| | Dear MC,
I have read that review also. It is interesting to see how people read things and interpret them, with that obviously being a really negative way to look at it all. What conditioning on their side prompted that, I have no idea, so it is hard to second-guess them or psychoanalyze them, but I can tell you about this end, which looks very different from how they think it does.
It is true that I cycle, but the cycles are really, really different now from how they were, and the transformation is really, really better than how things were before.
It is definitely not just accepting that my life is worse due to my practice and becoming ok with that. My life and mind and clarity are vastly improved, vastly better.
Let's look at the Three Trainings discussed in the book.
Morality really helps. Kindness really helps. Compassion really helps. Sympathetic Joy really helps. Lessening anger, cultivating balance: these basic things help a lot. They change the way the whole body feels, the way the mind feels, the way reactions go, and all sorts of other good stuff. They make a difference, as those who have trained hard in them will tell you.

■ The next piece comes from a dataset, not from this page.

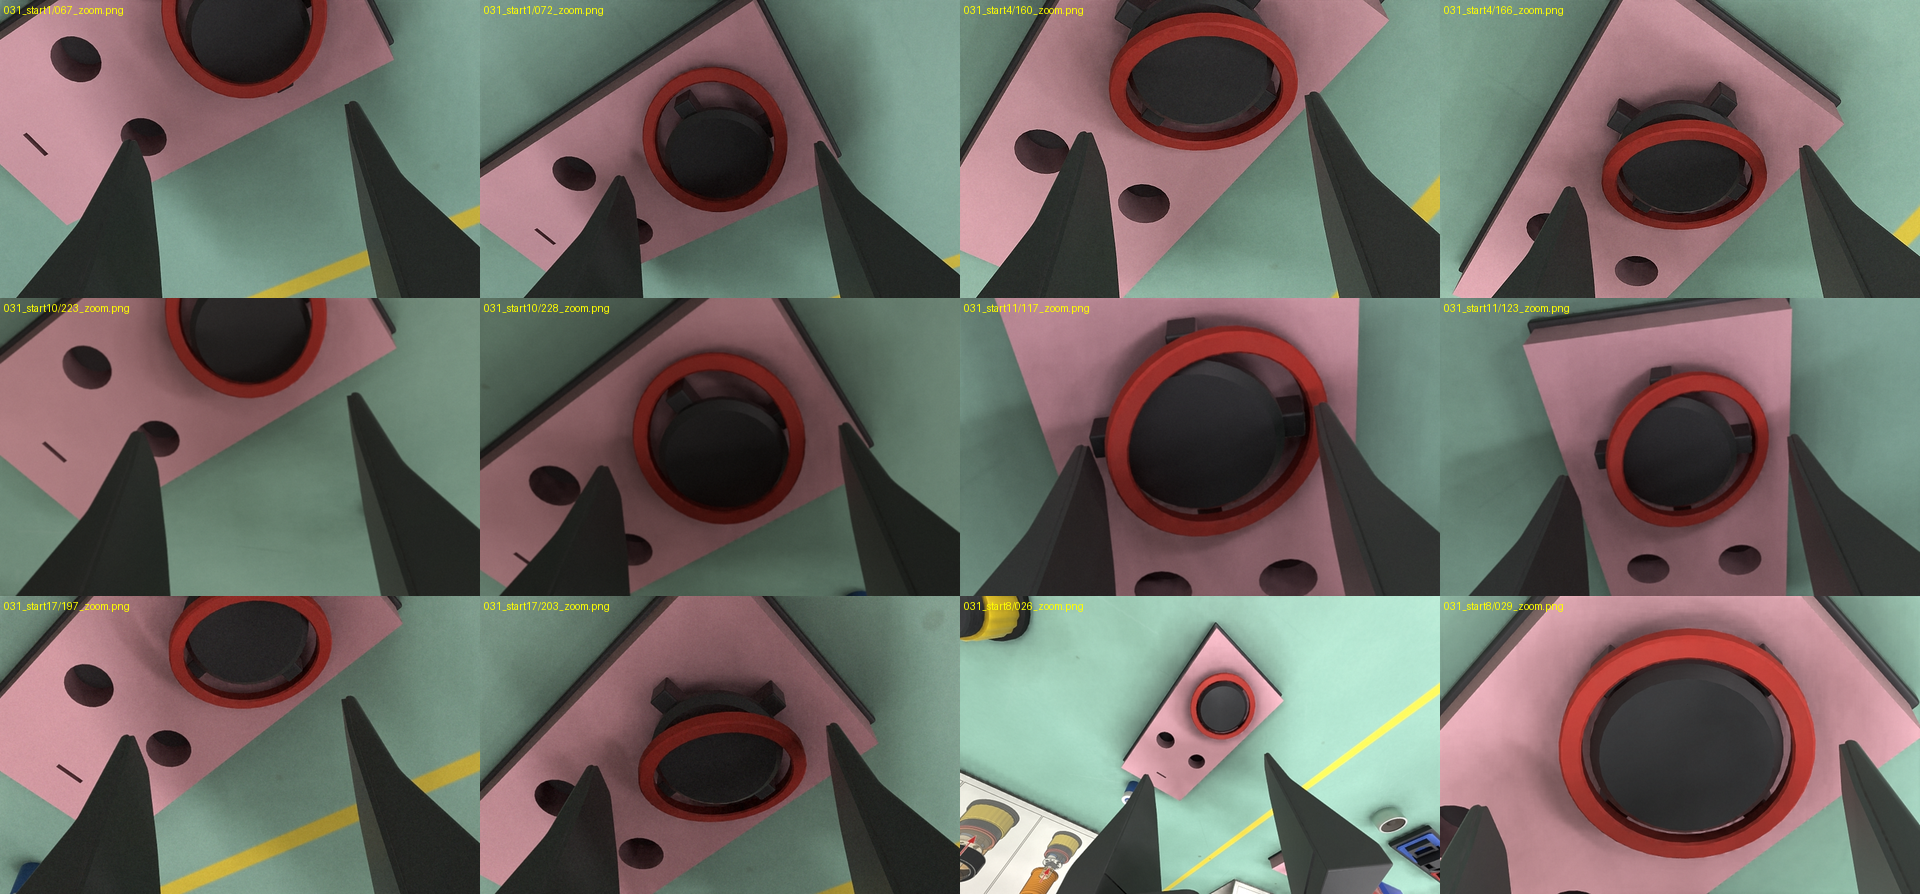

Concentration: Deep jhana is wonderful. Even light jhana is nice. They are profound states of consciousness, healing, restful, amazing, and quite profound. Learning them does not increase suffering, it reduces it. Being able to access them writes great things on the mind and opens lots of doors to more interesting things.
Wisdom: Eliminating false dualistic perception through clear seeing of the basic nature of bare sensate experience is a fundamental game-changer. It is the sanest thing I ever did or imagine I ever could do. It rights something that was wrong at the core. Dualistic misperception, the sense of an "I", of a doer, of a controller, of some split-off Subject: this illusion creates needless pain and all sorts of strange reactions to try to get that pain to go away, but no amount of tinkering with anything else solves it like just seeing through it by clear bare perception of the truth of one's own experience. This markedly reduces suffering rather than increasing it.
Whoever wrote that review clearly has no idea what they are talking about. These things I advocate are ancient, time-tested, worthy of implementing, skillful and obviously so, based on excellent premises, perform well in reality, are straightforward, and are not the dark and wrong path the reviewer makes them out to be.
If for some reason you don't like the presentation style in MCTB: find them elsewhere. I like Thich Nhat Hahn and Pema Chodron for training in Morality, Bhante Gunaratana and The Visuddhimagga for training in Concentration, and Mahasi Sayadaw and U Pandita for training in Wisdom, but there are lots of other good sources available from many skillful traditions.
MCTB is available for free on this website and numerous other places, so you can read it and decide for yourself what you think of it. You could also try the practices and see what they lead to and decide for yourself. You can also check the references and see where those practices come from and go back to the original source material and get it there.